With this in mind, what does it mean to speak of hope? Hope has become this fuzzy thing we equate with sunshine and rainbows, but in reality, hope has its roots in our darkest of nights. Hope is the belief that things can be better rather than the certainty that they will. Hope requires doubt in order to truly be fruitful. Without doubt, hope can lead to inaction or complacency, and for too long the Western church has fed its people this insufficient hope.
When we mask the pain of the Crucifixion with the joy of the Resurrection, we rob from ourselves and from each other the power of Jesus’ life-affirming good news. Perhaps worst of all, we do a disservice to those experiencing pain or oppression.
However, the perpetuation of a malnourished hope is only part of the disservice. The other problem is that, without doubt, hope reduces the incentive for people to take ownership of problems like systemic racism and misogyny and thus perpetuates those problems. Put another way, if someone believes God is going to make all things right, what motivation or incentive does that individual have to use their abilities or resources to combat systemic oppressions? Hope that God will prevail in the end takes the responsibility off the church. Only when we make that shift from a belief that God will prevail to a belief that God can prevail does hope truly become powerful.

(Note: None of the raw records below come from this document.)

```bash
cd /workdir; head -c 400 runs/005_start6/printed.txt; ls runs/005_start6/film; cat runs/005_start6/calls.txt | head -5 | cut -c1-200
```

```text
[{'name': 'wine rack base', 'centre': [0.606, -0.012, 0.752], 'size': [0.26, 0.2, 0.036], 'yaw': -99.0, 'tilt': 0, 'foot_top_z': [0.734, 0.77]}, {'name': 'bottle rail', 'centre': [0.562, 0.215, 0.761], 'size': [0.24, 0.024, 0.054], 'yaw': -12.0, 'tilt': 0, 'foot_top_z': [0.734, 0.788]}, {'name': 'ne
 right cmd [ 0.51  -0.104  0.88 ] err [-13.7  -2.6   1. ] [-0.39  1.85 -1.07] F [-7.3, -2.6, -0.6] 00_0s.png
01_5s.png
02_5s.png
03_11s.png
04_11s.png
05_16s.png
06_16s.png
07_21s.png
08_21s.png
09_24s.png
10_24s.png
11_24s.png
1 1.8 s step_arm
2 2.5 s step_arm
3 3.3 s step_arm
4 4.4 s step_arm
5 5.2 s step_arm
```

We can begin to foster a healthy hope by re-examining the messages we tell about certain narratives like the Crucifixion. The Asian liberation theologian C.S. Song postulates that God didn’t plan for Jesus to be crucified at all and that God was actually horrified at the violent death Jesus suffered. This horror manifested itself in stunned silence after Jesus cried out, “My God, My God, why have you forsaken me?” God is silent, Song notes, because God is horrified.
As someone who has been horrified to the point of silence, I can relate to this understanding of God during the Crucifixion. In that moment when the pain on the cross is most intense, God, too, is feeling the weight of death as Jesus cries out. In that moment, there is only pain. Hope is a distant memory replaced only by sorrow and doubt.
It didn’t have to end like this. Jesus could have continued to minister to people. He could have continued to train his disciples. He could have returned home and started a family or even helped organize a localized reform movement within Judaism. Instead he ends up hanging from a cross after suffering one of the most brutal forms of capital punishment the world has ever known.
In response to this shocking turn of events, the Resurrection occurred and reignited the possibility that there is power greater than Rome. It stoked the flames of hope that told an impoverished and destitute people there was a more life-affirming way of living and being. Only as a reaction to the horrors of the Crucifixion does the hope of the Resurrection truly birth resiliency. The good news of the Resurrection is not that God planned for Jesus to die brutally so that we can be forgiven. The good news is that even in the midst of the worst pain and oppression that can befall us, God is with us, actively working to bring freedom and healing.
This good news is salient for those who suffer in ways that more traditional notions of understanding the Crucifixion and Resurrection are not. Rather than relying on optimism to convince ourselves God will eventually make everything all right, we should understand that safety and freedom are not guaranteed but that God is always working to make them a possibility. It is then up to us to work alongside God in order to help bring these liberating possibilities into reality.
Ben Tapper is faith formation coordinator at First Mennonite Church in Indianapolis.